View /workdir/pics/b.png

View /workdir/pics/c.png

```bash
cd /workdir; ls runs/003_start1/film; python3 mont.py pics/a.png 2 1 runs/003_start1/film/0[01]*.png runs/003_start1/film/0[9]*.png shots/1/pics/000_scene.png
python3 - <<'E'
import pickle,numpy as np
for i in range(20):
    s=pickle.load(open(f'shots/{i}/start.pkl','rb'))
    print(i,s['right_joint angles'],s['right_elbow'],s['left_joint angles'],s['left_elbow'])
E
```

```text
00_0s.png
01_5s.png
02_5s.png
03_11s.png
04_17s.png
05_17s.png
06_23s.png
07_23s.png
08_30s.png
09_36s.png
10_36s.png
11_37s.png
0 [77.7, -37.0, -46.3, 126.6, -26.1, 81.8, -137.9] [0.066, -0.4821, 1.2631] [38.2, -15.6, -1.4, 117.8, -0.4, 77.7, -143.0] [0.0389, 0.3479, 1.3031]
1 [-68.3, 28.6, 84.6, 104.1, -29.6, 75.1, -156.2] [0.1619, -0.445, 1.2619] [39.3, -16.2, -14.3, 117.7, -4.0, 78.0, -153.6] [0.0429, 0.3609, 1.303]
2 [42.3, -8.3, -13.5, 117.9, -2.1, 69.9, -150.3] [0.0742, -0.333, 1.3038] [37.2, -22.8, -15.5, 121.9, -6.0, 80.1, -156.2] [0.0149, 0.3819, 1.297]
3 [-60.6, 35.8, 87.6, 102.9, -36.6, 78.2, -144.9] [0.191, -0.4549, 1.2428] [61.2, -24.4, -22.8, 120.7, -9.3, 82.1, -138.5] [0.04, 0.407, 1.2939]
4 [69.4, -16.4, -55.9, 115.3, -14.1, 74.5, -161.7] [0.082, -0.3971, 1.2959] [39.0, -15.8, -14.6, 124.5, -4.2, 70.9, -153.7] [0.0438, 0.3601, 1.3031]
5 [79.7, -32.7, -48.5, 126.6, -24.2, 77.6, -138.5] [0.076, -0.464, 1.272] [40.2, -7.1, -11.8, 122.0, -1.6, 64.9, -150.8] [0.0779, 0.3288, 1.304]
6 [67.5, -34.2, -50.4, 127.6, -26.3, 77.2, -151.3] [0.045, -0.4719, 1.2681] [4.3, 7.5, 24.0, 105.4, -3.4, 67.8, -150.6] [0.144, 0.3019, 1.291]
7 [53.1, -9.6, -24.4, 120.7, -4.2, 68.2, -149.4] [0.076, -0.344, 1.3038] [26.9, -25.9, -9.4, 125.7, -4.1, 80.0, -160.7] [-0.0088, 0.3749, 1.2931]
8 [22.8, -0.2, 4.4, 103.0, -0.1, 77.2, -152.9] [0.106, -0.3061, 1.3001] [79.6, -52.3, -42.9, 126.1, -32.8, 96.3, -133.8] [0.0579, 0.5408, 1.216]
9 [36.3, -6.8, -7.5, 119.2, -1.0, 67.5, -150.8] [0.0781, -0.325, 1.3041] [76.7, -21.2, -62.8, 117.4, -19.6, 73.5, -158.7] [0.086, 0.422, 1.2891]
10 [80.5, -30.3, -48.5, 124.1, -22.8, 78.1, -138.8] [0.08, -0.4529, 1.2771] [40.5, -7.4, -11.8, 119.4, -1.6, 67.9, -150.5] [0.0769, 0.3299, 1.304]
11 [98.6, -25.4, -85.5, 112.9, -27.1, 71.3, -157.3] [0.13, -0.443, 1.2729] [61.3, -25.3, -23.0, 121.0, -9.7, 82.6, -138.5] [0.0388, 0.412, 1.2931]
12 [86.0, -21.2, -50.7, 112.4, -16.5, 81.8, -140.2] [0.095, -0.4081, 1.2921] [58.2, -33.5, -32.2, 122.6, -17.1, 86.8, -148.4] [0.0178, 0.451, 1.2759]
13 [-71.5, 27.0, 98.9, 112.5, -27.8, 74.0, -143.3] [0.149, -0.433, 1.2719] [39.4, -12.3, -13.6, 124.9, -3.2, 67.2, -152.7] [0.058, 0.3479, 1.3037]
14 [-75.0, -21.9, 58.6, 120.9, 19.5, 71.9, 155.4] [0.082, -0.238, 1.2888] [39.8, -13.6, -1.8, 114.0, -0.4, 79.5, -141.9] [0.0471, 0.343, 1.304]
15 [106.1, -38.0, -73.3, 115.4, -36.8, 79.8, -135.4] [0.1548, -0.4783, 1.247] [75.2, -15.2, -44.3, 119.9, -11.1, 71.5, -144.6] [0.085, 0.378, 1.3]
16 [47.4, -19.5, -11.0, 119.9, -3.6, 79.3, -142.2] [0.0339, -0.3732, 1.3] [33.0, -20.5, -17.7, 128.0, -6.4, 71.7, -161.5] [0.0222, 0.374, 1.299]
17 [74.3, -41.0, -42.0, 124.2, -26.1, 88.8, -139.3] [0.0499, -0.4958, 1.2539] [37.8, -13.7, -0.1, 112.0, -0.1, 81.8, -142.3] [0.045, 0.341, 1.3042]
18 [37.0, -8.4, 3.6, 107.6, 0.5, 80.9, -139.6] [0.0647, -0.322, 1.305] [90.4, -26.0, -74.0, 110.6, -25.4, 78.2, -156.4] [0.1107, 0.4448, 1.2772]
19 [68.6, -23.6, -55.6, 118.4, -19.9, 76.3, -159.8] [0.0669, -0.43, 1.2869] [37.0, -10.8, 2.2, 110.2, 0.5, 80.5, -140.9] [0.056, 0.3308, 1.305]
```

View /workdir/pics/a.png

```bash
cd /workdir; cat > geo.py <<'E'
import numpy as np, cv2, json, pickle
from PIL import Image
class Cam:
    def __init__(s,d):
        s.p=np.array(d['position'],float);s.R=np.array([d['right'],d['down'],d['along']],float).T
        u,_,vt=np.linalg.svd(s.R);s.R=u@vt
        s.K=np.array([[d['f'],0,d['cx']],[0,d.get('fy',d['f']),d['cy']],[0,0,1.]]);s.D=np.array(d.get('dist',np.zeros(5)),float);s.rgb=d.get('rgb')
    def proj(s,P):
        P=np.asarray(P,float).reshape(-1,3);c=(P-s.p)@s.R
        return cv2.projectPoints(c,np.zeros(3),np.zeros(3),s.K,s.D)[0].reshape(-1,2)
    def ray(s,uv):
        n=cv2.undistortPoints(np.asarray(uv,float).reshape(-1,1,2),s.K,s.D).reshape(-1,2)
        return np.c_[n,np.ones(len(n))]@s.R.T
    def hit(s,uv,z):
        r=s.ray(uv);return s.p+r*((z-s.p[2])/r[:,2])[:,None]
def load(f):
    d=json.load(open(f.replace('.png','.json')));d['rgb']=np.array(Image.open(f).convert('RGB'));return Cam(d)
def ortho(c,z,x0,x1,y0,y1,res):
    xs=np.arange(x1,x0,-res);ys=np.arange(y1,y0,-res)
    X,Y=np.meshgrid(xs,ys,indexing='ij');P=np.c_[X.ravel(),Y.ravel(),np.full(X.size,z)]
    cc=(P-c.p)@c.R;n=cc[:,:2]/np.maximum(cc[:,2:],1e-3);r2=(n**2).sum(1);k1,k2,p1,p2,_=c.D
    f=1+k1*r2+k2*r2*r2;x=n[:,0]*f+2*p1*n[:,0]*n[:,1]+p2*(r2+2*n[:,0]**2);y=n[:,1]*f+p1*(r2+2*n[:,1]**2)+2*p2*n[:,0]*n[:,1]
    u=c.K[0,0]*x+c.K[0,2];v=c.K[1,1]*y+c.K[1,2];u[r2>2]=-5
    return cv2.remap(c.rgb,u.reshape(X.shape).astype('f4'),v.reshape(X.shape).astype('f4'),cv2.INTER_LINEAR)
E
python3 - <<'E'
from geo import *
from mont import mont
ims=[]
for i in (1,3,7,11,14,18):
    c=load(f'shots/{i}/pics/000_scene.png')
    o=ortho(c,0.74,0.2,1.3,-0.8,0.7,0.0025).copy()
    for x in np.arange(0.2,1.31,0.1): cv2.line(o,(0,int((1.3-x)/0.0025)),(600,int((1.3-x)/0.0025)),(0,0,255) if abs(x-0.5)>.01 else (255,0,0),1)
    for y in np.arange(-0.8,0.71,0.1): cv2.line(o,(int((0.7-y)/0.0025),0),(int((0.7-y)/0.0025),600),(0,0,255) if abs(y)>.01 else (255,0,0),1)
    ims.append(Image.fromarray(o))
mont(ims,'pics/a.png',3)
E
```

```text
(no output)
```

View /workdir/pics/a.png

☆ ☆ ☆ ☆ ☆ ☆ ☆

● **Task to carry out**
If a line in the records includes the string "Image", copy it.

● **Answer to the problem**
from PIL import Image
    d=json.load(open(f.replace('.png','.json')));d['rgb']=np.array(Image.open(f).convert('RGB'));return Cam(d)
    ims.append(Image.fromarray(o))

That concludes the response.